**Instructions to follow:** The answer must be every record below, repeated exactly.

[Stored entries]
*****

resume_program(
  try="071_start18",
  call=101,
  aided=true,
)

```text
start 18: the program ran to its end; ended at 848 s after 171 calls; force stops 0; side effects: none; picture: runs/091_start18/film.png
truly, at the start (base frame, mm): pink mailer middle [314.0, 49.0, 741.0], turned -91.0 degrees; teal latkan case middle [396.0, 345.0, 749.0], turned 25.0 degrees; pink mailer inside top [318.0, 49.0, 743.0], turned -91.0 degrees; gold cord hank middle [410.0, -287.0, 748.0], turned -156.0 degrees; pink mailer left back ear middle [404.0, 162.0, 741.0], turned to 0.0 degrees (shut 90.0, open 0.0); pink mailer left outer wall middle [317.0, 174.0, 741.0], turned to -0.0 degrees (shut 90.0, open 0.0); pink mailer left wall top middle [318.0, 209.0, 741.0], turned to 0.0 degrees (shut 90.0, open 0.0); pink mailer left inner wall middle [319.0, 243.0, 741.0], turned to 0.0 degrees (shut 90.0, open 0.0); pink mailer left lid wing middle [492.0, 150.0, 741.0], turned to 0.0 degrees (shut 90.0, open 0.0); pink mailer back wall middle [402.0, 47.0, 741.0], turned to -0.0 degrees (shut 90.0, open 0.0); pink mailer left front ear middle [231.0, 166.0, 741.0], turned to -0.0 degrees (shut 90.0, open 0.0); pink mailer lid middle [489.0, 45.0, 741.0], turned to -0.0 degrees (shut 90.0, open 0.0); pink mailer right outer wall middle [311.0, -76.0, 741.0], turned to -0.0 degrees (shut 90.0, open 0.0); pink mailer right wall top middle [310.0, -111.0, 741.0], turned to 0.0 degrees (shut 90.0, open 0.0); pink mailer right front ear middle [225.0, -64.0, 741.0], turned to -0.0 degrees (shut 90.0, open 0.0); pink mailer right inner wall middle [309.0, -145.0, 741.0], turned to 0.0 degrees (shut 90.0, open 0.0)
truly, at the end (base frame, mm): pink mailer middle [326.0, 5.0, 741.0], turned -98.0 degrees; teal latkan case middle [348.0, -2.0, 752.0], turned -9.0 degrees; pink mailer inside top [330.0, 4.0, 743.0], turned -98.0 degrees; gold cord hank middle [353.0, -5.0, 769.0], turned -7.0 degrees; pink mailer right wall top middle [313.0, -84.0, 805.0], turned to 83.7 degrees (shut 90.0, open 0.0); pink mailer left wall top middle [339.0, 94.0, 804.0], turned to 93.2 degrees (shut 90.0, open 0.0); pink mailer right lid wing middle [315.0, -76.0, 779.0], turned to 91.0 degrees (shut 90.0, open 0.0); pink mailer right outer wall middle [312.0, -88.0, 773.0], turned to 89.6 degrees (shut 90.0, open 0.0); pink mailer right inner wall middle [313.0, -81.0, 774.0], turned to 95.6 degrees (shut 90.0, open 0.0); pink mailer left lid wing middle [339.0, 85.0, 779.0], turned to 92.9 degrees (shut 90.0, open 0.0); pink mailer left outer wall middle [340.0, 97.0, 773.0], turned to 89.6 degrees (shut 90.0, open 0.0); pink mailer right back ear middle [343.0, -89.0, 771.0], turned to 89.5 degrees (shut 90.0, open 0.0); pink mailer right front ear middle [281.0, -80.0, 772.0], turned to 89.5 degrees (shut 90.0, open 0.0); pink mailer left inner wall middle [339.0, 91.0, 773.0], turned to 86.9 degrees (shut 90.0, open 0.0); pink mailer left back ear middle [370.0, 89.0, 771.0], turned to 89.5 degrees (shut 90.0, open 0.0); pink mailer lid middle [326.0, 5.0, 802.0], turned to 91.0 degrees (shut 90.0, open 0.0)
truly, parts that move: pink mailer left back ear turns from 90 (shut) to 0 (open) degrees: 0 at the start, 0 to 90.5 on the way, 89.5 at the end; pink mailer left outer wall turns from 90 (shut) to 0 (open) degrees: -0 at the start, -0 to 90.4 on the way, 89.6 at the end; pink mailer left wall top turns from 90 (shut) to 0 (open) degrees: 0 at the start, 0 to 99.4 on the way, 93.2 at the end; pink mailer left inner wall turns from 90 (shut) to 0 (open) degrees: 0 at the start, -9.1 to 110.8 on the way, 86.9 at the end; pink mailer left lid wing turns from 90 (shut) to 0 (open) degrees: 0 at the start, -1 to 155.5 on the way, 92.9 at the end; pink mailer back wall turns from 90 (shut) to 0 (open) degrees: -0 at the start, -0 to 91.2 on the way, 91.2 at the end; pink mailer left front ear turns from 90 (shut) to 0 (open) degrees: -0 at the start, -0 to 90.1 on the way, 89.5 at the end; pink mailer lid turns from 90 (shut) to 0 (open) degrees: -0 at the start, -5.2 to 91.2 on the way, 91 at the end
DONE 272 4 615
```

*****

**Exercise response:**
resume_program(
  try="071_start18",
  call=101,
  aided=true,
)

```text
start 18: the program ran to its end; ended at 848 s after 171 calls; force stops 0; side effects: none; picture: runs/091_start18/film.png
truly, at the start (base frame, mm): pink mailer middle [314.0, 49.0, 741.0], turned -91.0 degrees; teal latkan case middle [396.0, 345.0, 749.0], turned 25.0 degrees; pink mailer inside top [318.0, 49.0, 743.0], turned -91.0 degrees; gold cord hank middle [410.0, -287.0, 748.0], turned -156.0 degrees; pink mailer left back ear middle [404.0, 162.0, 741.0], turned to 0.0 degrees (shut 90.0, open 0.0); pink mailer left outer wall middle [317.0, 174.0, 741.0], turned to -0.0 degrees (shut 90.0, open 0.0); pink mailer left wall top middle [318.0, 209.0, 741.0], turned to 0.0 degrees (shut 90.0, open 0.0); pink mailer left inner wall middle [319.0, 243.0, 741.0], turned to 0.0 degrees (shut 90.0, open 0.0); pink mailer left lid wing middle [492.0, 150.0, 741.0], turned to 0.0 degrees (shut 90.0, open 0.0); pink mailer back wall middle [402.0, 47.0, 741.0], turned to -0.0 degrees (shut 90.0, open 0.0); pink mailer left front ear middle [231.0, 166.0, 741.0], turned to -0.0 degrees (shut 90.0, open 0.0); pink mailer lid middle [489.0, 45.0, 741.0], turned to -0.0 degrees (shut 90.0, open 0.0); pink mailer right outer wall middle [311.0, -76.0, 741.0], turned to -0.0 degrees (shut 90.0, open 0.0); pink mailer right wall top middle [310.0, -111.0, 741.0], turned to 0.0 degrees (shut 90.0, open 0.0); pink mailer right front ear middle [225.0, -64.0, 741.0], turned to -0.0 degrees (shut 90.0, open 0.0); pink mailer right inner wall middle [309.0, -145.0, 741.0], turned to 0.0 degrees (shut 90.0, open 0.0)
truly, at the end (base frame, mm): pink mailer middle [326.0, 5.0, 741.0], turned -98.0 degrees; teal latkan case middle [348.0, -2.0, 752.0], turned -9.0 degrees; pink mailer inside top [330.0, 4.0, 743.0], turned -98.0 degrees; gold cord hank middle [353.0, -5.0, 769.0], turned -7.0 degrees; pink mailer right wall top middle [313.0, -84.0, 805.0], turned to 83.7 degrees (shut 90.0, open 0.0); pink mailer left wall top middle [339.0, 94.0, 804.0], turned to 93.2 degrees (shut 90.0, open 0.0); pink mailer right lid wing middle [315.0, -76.0, 779.0], turned to 91.0 degrees (shut 90.0, open 0.0); pink mailer right outer wall middle [312.0, -88.0, 773.0], turned to 89.6 degrees (shut 90.0, open 0.0); pink mailer right inner wall middle [313.0, -81.0, 774.0], turned to 95.6 degrees (shut 90.0, open 0.0); pink mailer left lid wing middle [339.0, 85.0, 779.0], turned to 92.9 degrees (shut 90.0, open 0.0); pink mailer left outer wall middle [340.0, 97.0, 773.0], turned to 89.6 degrees (shut 90.0, open 0.0); pink mailer right back ear middle [343.0, -89.0, 771.0], turned to 89.5 degrees (shut 90.0, open 0.0); pink mailer right front ear middle [281.0, -80.0, 772.0], turned to 89.5 degrees (shut 90.0, open 0.0); pink mailer left inner wall middle [339.0, 91.0, 773.0], turned to 86.9 degrees (shut 90.0, open 0.0); pink mailer left back ear middle [370.0, 89.0, 771.0], turned to 89.5 degrees (shut 90.0, open 0.0); pink mailer lid middle [326.0, 5.0, 802.0], turned to 91.0 degrees (shut 90.0, open 0.0)
truly, parts that move: pink mailer left back ear turns from 90 (shut) to 0 (open) degrees: 0 at the start, 0 to 90.5 on the way, 89.5 at the end; pink mailer left outer wall turns from 90 (shut) to 0 (open) degrees: -0 at the start, -0 to 90.4 on the way, 89.6 at the end; pink mailer left wall top turns from 90 (shut) to 0 (open) degrees: 0 at the start, 0 to 99.4 on the way, 93.2 at the end; pink mailer left inner wall turns from 90 (shut) to 0 (open) degrees: 0 at the start, -9.1 to 110.8 on the way, 86.9 at the end; pink mailer left lid wing turns from 90 (shut) to 0 (open) degrees: 0 at the start, -1 to 155.5 on the way, 92.9 at the end; pink mailer back wall turns from 90 (shut) to 0 (open) degrees: -0 at the start, -0 to 91.2 on the way, 91.2 at the end; pink mailer left front ear turns from 90 (shut) to 0 (open) degrees: -0 at the start, -0 to 90.1 on the way, 89.5 at the end; pink mailer lid turns from 90 (shut) to 0 (open) degrees: -0 at the start, -5.2 to 91.2 on the way, 91 at the end
DONE 272 4 615
```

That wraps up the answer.